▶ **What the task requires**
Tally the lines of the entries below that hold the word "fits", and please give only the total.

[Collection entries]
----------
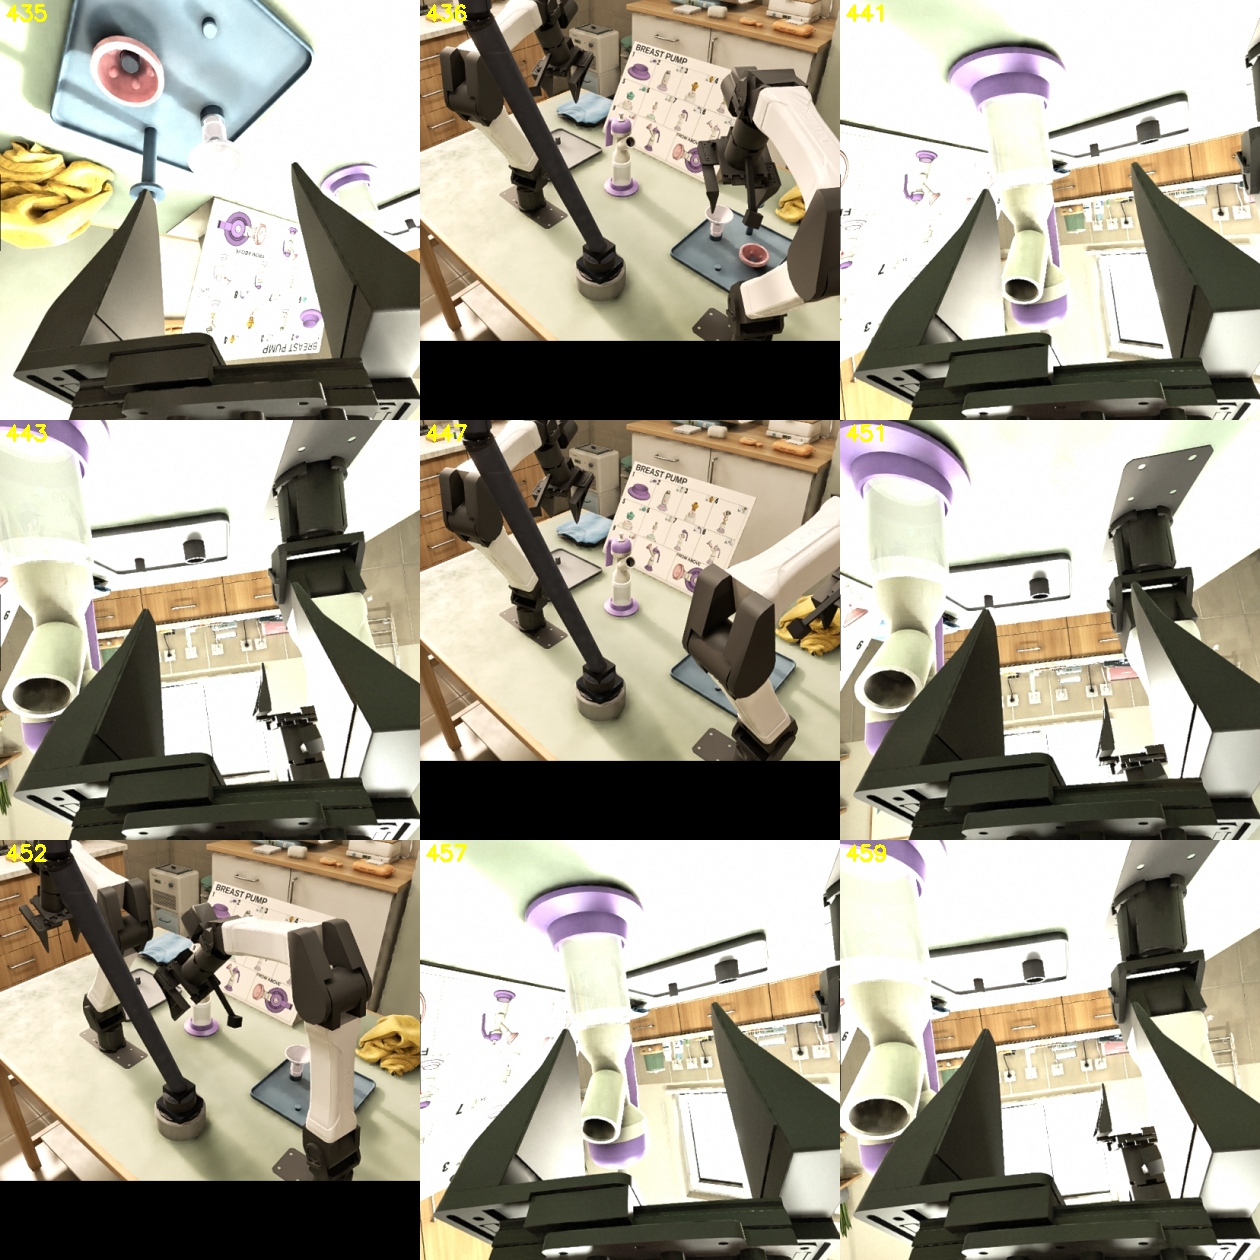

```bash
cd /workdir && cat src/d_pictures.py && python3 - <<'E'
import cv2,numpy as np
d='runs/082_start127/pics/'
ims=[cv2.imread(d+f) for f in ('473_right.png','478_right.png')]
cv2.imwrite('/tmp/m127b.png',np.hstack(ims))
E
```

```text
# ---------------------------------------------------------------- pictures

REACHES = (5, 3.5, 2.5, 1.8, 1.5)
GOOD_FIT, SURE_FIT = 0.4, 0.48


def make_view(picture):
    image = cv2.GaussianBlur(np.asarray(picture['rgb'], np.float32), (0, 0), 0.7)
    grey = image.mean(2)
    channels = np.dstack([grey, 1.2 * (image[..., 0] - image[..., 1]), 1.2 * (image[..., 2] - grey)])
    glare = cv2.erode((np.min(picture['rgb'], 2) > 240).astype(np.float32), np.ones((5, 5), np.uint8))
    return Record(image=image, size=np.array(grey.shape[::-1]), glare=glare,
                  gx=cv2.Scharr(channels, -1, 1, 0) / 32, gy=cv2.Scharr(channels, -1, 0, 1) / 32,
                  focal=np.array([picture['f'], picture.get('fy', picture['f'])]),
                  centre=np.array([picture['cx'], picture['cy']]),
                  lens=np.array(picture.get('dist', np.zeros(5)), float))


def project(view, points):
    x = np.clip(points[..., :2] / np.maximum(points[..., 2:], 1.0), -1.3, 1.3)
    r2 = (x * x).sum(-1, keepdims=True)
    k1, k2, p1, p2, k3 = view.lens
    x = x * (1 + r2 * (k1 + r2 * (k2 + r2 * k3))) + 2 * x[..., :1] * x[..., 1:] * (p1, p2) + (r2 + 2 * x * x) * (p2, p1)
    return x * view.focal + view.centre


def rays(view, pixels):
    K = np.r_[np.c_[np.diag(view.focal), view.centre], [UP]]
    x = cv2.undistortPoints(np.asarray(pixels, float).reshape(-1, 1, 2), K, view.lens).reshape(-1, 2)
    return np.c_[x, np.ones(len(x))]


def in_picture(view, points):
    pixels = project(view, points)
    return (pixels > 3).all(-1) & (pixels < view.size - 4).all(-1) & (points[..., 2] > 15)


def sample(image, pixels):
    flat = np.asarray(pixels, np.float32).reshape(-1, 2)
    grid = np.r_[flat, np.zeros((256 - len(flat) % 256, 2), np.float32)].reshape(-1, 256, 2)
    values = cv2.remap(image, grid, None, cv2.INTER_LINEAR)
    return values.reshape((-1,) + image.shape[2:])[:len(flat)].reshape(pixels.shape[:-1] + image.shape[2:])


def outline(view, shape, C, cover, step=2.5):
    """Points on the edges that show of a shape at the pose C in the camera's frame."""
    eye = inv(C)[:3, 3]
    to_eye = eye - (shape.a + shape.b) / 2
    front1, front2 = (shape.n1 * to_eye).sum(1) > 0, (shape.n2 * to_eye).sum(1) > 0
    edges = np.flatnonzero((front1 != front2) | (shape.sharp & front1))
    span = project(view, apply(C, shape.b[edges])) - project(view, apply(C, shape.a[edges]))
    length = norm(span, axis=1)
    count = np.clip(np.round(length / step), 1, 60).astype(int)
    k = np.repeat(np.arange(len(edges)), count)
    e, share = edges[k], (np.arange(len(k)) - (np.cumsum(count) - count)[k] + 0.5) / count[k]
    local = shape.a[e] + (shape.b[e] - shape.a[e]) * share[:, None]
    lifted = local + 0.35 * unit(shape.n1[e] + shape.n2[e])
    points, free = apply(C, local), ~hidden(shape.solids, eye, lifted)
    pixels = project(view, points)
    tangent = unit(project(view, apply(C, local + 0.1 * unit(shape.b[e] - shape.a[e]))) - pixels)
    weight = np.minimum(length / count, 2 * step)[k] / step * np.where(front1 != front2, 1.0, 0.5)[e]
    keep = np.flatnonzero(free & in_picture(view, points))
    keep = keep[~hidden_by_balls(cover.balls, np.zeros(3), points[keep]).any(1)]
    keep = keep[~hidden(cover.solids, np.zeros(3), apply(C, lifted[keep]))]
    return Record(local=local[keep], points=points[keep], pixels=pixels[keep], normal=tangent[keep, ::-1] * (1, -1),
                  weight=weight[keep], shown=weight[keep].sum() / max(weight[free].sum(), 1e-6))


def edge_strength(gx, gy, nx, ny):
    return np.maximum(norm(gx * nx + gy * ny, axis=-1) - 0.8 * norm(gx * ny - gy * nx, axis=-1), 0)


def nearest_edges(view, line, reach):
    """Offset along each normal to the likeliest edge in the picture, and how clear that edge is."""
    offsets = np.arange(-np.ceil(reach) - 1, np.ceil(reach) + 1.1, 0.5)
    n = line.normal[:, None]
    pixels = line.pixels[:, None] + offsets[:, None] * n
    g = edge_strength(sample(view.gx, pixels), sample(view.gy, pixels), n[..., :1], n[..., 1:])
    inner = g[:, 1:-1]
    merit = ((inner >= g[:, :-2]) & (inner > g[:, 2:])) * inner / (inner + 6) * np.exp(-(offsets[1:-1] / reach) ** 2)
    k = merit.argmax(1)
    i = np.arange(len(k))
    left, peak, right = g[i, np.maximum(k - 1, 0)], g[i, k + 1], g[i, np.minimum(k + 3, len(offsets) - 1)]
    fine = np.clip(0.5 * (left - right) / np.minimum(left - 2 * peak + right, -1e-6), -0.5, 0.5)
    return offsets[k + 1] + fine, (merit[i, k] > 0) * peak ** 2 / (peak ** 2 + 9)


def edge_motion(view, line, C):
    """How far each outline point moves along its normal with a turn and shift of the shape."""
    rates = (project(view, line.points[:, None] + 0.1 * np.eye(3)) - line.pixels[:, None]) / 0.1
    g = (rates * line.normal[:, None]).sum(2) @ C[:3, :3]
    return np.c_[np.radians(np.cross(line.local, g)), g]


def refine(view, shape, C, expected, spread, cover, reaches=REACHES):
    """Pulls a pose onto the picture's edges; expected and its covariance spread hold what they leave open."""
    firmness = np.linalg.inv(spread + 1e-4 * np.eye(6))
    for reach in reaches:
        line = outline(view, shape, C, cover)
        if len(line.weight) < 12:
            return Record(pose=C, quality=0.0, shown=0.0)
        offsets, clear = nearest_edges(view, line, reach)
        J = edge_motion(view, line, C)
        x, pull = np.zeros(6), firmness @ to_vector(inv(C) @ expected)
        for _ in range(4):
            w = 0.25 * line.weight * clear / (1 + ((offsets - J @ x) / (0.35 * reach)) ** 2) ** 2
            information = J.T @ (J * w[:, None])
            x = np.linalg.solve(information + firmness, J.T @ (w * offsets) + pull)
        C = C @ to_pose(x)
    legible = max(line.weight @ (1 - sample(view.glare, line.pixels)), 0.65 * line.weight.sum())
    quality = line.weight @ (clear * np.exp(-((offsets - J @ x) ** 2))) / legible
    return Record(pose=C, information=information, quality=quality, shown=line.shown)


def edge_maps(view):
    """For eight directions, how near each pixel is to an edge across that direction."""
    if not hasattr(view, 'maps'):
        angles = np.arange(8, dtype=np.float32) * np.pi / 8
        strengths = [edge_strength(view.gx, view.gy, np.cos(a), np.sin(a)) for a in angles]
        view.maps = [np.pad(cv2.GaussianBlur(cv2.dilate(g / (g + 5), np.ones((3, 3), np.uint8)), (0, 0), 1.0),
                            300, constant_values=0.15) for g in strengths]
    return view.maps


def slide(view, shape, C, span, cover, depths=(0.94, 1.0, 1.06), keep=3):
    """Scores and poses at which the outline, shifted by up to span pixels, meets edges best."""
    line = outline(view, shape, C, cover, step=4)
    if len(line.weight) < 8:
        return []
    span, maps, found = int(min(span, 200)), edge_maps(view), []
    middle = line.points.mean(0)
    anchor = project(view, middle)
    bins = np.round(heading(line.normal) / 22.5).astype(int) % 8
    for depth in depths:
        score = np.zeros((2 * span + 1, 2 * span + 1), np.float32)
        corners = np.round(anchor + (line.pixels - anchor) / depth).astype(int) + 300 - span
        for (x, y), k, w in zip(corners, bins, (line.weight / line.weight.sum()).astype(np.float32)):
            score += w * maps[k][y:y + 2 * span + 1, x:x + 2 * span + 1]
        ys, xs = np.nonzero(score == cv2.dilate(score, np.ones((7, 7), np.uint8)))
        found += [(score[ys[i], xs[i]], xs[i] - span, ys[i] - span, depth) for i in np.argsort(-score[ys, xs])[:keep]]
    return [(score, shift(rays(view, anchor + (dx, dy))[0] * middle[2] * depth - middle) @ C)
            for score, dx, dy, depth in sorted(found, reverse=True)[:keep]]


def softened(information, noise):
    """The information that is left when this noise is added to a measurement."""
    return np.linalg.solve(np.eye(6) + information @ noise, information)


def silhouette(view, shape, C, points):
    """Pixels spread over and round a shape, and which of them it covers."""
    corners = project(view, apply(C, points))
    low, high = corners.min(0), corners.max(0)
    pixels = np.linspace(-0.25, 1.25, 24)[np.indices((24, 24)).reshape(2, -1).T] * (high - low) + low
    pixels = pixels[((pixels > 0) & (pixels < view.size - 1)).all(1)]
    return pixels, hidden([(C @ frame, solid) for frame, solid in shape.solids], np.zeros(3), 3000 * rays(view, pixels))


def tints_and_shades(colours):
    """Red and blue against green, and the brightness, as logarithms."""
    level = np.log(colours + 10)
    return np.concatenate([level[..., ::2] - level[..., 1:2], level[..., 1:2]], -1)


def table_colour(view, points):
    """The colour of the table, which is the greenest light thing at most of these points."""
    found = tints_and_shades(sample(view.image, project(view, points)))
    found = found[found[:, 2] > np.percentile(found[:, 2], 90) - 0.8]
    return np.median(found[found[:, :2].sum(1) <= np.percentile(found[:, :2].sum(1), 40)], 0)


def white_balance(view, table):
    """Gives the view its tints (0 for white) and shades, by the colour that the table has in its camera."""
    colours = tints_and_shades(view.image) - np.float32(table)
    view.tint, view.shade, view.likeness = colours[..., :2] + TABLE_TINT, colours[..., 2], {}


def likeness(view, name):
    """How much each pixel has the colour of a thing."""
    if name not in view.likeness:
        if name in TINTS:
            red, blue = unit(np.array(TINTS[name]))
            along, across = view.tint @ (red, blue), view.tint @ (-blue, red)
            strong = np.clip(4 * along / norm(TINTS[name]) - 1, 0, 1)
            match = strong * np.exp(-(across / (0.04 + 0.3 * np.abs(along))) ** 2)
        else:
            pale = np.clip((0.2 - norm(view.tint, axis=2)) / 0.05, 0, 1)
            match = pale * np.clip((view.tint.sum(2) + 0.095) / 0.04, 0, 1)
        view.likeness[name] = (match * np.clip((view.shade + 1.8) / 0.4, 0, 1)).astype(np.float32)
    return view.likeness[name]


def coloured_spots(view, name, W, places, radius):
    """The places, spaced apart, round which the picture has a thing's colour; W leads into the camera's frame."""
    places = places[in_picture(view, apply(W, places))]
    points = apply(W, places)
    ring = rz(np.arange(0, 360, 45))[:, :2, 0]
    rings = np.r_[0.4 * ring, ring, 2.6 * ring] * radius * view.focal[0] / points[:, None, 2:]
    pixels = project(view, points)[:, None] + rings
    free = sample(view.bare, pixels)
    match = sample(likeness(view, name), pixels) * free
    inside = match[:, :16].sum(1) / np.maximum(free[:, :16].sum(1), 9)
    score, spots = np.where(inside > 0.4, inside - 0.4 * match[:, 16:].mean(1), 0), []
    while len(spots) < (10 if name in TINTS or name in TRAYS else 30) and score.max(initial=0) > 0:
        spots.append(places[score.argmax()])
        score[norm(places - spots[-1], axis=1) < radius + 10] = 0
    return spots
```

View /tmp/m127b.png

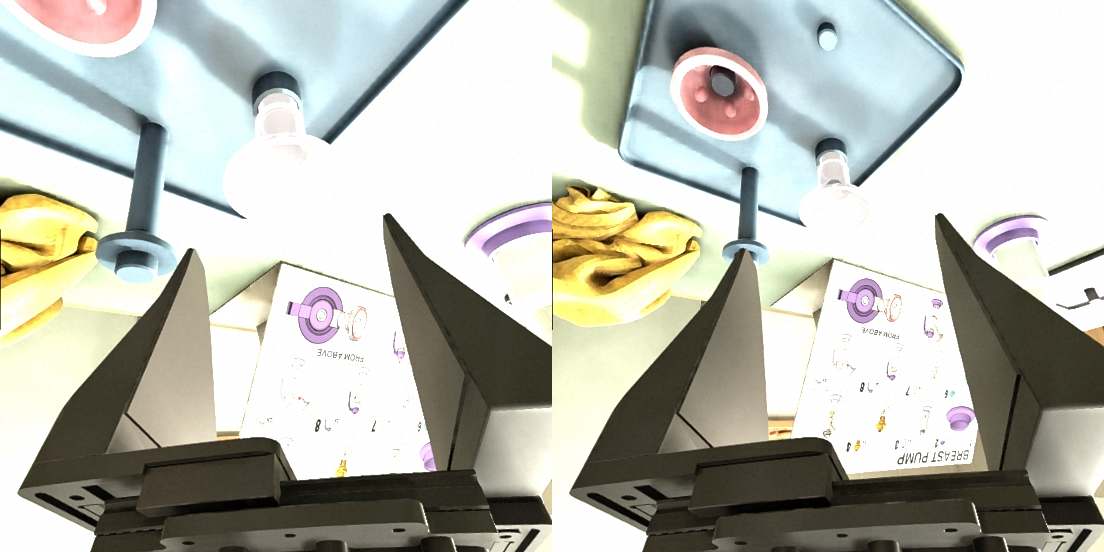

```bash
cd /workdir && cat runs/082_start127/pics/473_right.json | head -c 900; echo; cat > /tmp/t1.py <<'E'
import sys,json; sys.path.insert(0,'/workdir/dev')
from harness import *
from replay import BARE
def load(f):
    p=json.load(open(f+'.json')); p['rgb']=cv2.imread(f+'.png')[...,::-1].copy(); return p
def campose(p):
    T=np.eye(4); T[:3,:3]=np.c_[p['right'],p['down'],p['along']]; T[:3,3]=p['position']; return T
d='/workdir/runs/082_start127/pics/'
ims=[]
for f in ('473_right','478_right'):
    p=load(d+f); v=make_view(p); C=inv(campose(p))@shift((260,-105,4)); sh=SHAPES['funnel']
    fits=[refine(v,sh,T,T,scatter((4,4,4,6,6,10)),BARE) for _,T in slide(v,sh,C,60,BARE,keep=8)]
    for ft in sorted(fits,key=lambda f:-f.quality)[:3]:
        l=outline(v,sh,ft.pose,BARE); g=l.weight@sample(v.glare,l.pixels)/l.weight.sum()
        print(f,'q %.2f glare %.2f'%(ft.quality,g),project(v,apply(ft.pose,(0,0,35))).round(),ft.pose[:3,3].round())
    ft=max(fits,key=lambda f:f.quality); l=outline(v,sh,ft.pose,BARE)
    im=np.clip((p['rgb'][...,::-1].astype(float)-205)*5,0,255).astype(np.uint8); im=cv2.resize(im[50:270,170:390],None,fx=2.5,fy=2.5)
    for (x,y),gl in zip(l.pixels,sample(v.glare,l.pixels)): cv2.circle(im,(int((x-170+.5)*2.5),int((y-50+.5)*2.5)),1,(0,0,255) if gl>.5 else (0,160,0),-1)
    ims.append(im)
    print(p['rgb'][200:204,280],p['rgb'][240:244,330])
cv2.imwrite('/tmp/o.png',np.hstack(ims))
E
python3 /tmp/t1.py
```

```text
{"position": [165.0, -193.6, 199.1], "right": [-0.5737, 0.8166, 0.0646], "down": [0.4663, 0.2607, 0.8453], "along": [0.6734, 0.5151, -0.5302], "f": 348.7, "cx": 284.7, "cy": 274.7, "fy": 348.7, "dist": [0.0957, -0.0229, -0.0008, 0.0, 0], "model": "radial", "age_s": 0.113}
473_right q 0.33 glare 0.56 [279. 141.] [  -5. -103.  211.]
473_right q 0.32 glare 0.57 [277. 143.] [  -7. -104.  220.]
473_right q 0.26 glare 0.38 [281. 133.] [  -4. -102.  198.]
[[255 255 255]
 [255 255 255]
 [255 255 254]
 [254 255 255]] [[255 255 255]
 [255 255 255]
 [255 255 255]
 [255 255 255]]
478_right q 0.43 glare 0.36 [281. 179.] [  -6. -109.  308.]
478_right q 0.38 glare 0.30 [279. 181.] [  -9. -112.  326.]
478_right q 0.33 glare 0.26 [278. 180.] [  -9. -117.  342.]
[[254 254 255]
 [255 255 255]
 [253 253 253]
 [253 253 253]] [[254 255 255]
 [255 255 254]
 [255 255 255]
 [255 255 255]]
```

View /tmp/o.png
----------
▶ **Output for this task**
3